One of the great ironies of WWII, is that despite the involvement of avowedly communist nations or elements thereof, if you really want to see effective communism in action, it occurred in the UK. The government deployed the national resource with a reasonable stab at equity: everyone was on short personal rations of food, clothing, accommodation, energy; anything extra was specifically related to what was required for your allotted role to be performed properly. (In the case of the PM, a huge daily dose of brandy, champagne and cigars, and enough bathwater for any four other people, in the case of the 'Bevin Boys' sent to the mines, the appropriate kit.)

 

I have not long said my last farewell to a lovely man who spent his war chained to his work at the GPO, and no choice in the matter. He desperately wanted to join a fighting service as his forefathers had done, but the nation needed him to build equipment used in cypher decryption, and he had that knowledge thanks to a GPO engineering apprenticeship, so that's what he was compelled to do - and did very well.

 

Now for sure we don't yet have an emergency to compel a move back in that direction. Yet.
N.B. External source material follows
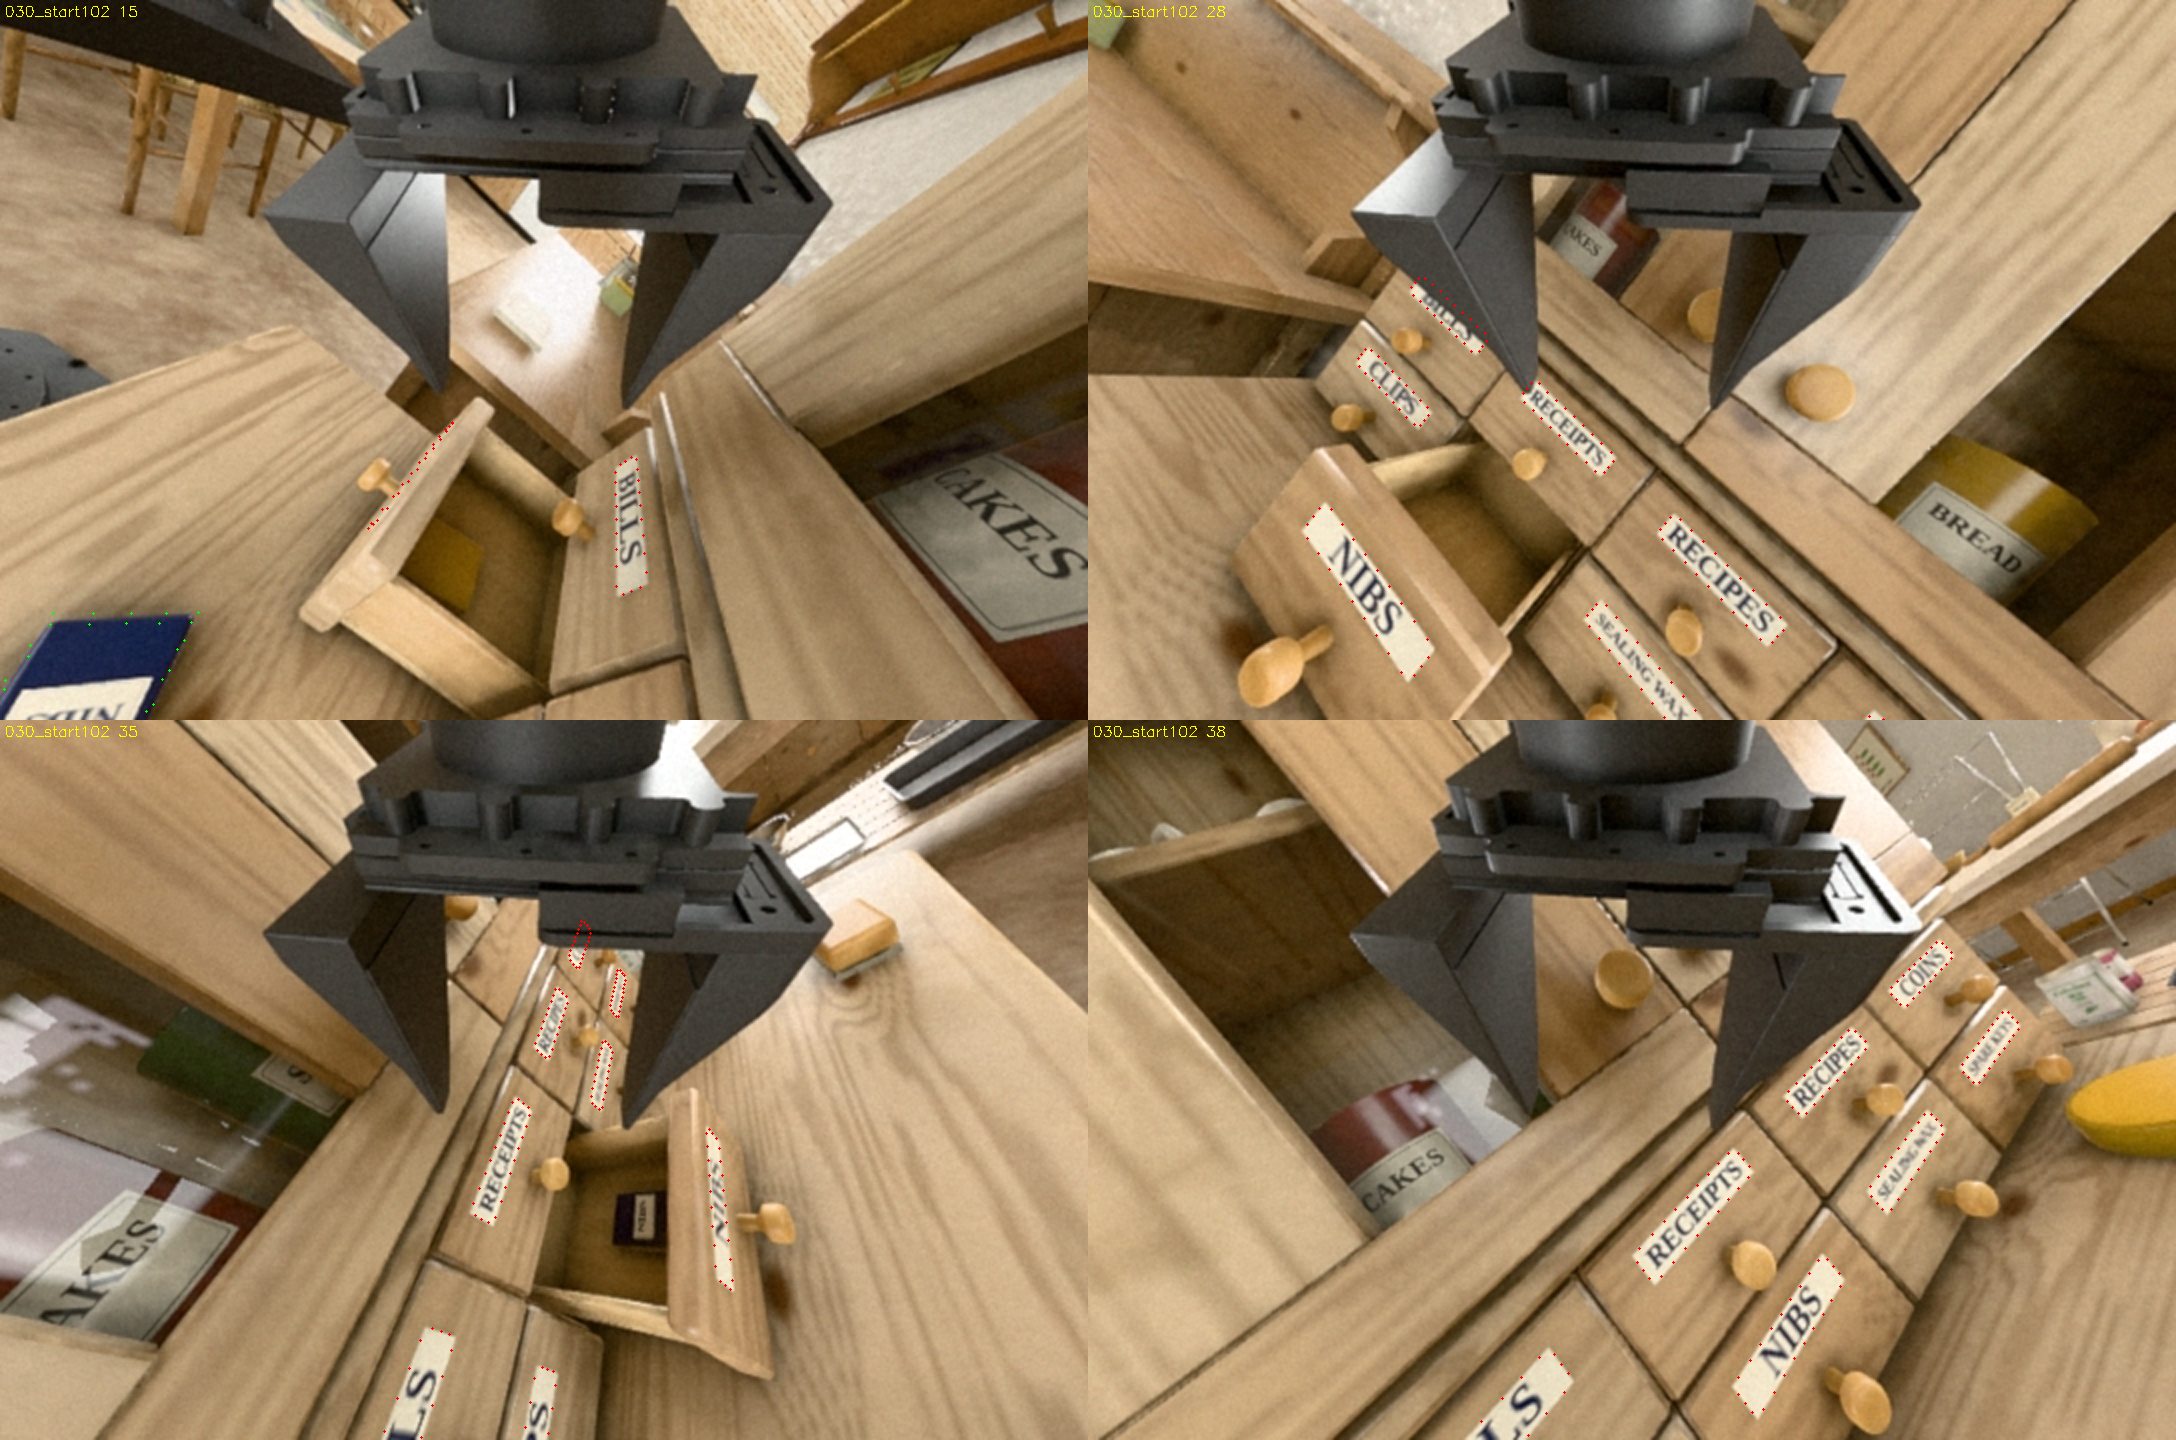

But I would suggest that only wilful blindness can deny there is such foreseeable trouble coming.

Thanks, 34C - I see where you are coming from now.

In a sense, probably wartime Britain was 'operated' in a similar manner to "communist" fashion, folk who were skilled in particular roles did have to continue doing them but were excused military service, everyone pulled together and 'did their bit'. A dear old friend of mine was 'dad's army' because he was a trained engineer!

However, much the same could be said for any country fighting for its life.

I cannot see that, short of being in a wartime situation, there will ever cease to be a need for a new railway in the UK!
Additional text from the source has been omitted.